As recently as 2015, GSP savings averaged just $56 million per month. But they have grown steadily following a 2.5-year renewal in 2015. The Trump administration’s extension of GSP to travel goods from all countries in mid-2017 and Congress’ 3-year renewal legislation earlier this year led imports to really take off, as shown below.


The steady savings growth starting in 2015 – and then accelerating in 2017/2018 – shows the importance of long-terms renewals and minimizing program lapses. GSP savings trended downward from 2012-2015, due largely to its expiration from August 2013 to July 2015. (Savings figures in those months reflect tariffs paid – and later refunded – once GSP was renewed.)

Did China tariffs impact growing GSP savings? Uncertainty about tariffs on imports from China may have as much to do with the October savings jump as the certainty provided by GSP renewal. Three rounds of “Section 301” tariffs have been added to Chinese imports in recent months: a 25% tariff on some products in July (List 1); another 25% tariff on other products in August (List 2), and a 10% tariff on even more products in September (List 3).

GSP countries compete directly with China on many of the covered products. In fact, nearly 70% of GSP imports in 2018 are products included on one of those lists.
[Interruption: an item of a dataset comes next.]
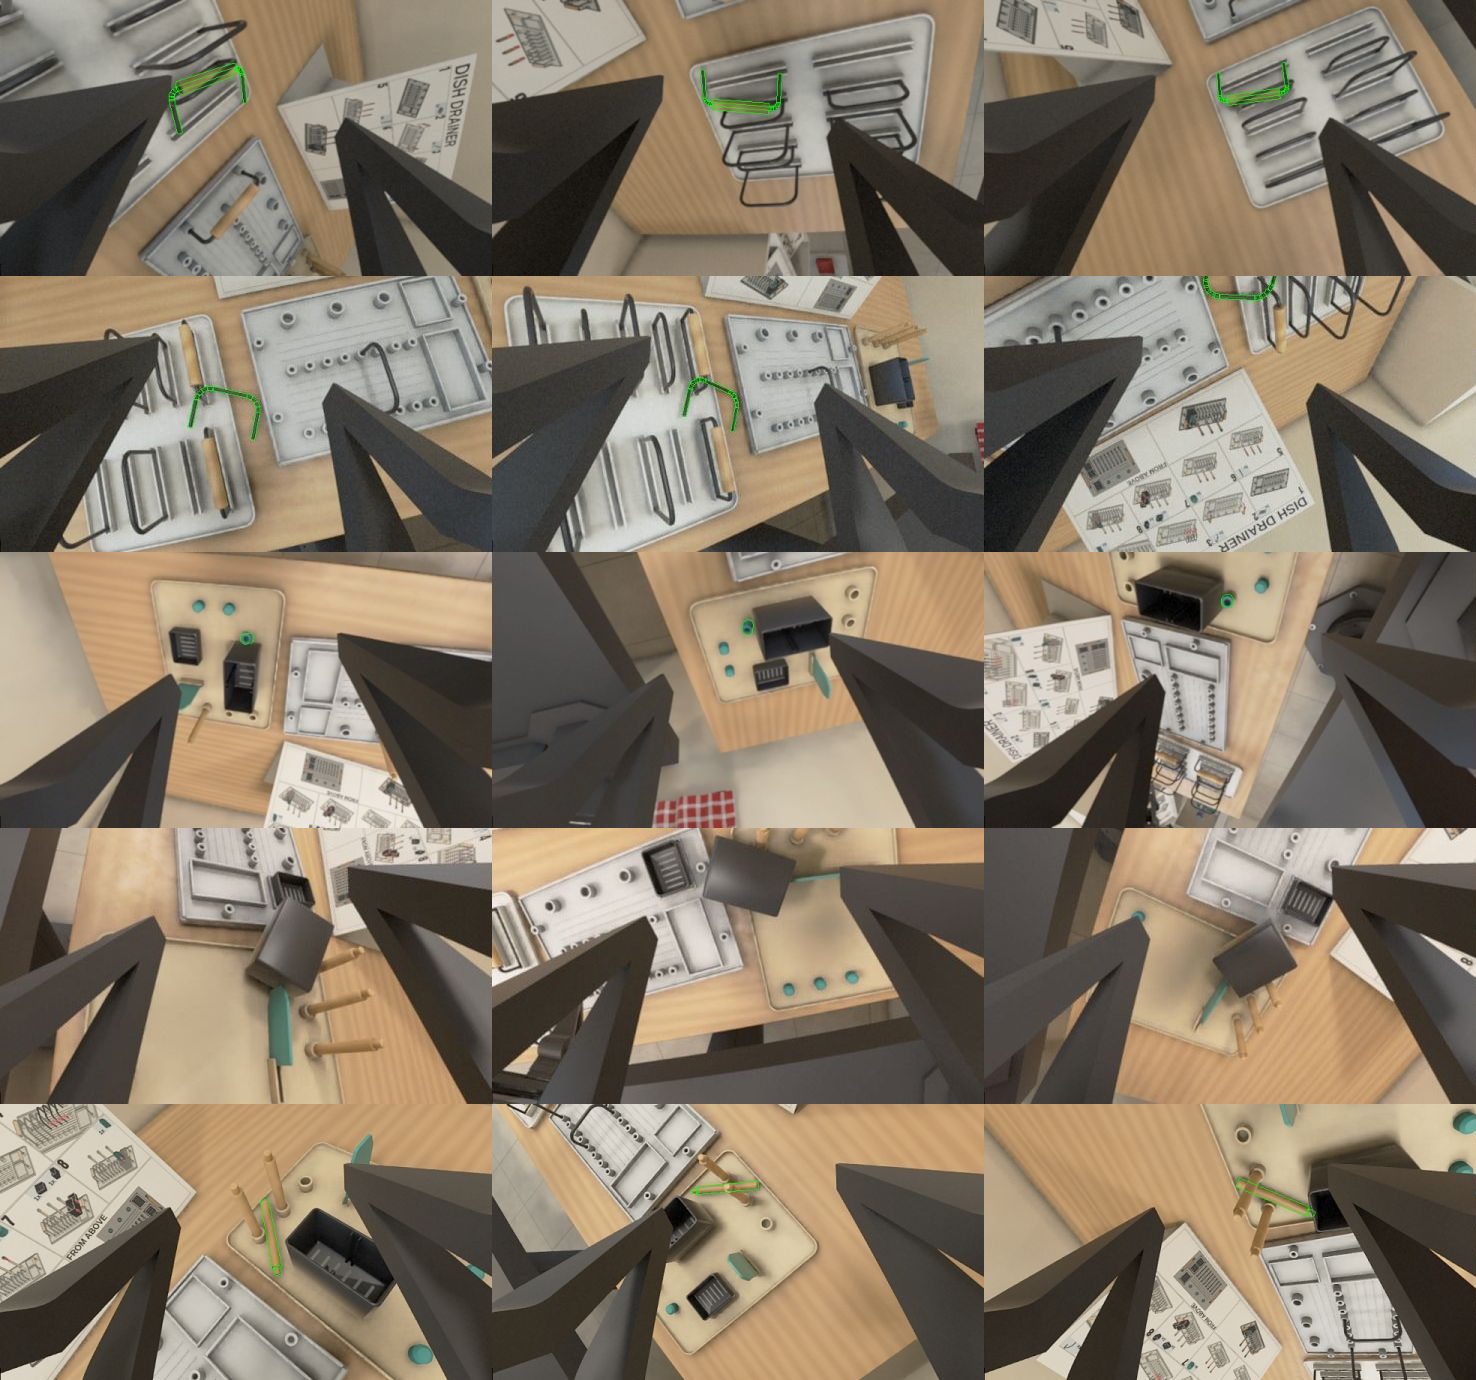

October was a banner month for GSP imports of products now subject to additional 10-25% tariffs on imports from China:

  • GSP imports of “List 1” products grew by 10% compared to 2017
  • GSP imports of “List 2” products grew by 27% compared to 2017
  • GSP imports of “List 3” products grew by 29% compared to 2017

Each of those year-over-year GSP growth rates was the highest of any month yet in 2018. Conversely, GSP imports of products not on any China tariff list grew by 8% in October. That is not bad, but it is a middle-of-the-pack result (4th of 10 months) and stands out given compared to the other three product groupings.

It this a short-term bump or the start of a long-term trend (at China’s expense)? It is hard to draw too many conclusions from one month of data. GSP increases of Section 301 products could be an anomaly, part of a several-month bump, or the start of a long-term sourcing shift from suppliers in China to competitors in GSP countries.

The Administration’s own policies may be the biggest impediment to a long-term shift out of China and into GSP countries such as India, Indonesia, Thailand, and Turkey. Each of those countries is under Administrative review that could result in lost GSP benefits, in whole or in part, with just 60 days notice. Any such decision would make imports from China more competitive (again).

The uncertainty about future GSP benefits may discourage companies from identifying and qualifying new suppliers in GSP countries. After all, who wants to spend the time and money to find suppliers that also may see tariff hikes in the near future? For American companies that have increased sourcing under GSP, any decision to revoke GSP duty-free treatment could push them right back to Chinese suppliers.

In conclusion, October was a record-breaking month for GSP, but future growth is at risk due to the country reviews. To the extent the Administration wants to encourage US companies to import less from China, it should consider the important role GSP benefits for countries such as India, Indonesia, Thailand, and Turkey may play in long-term sourcing decisions.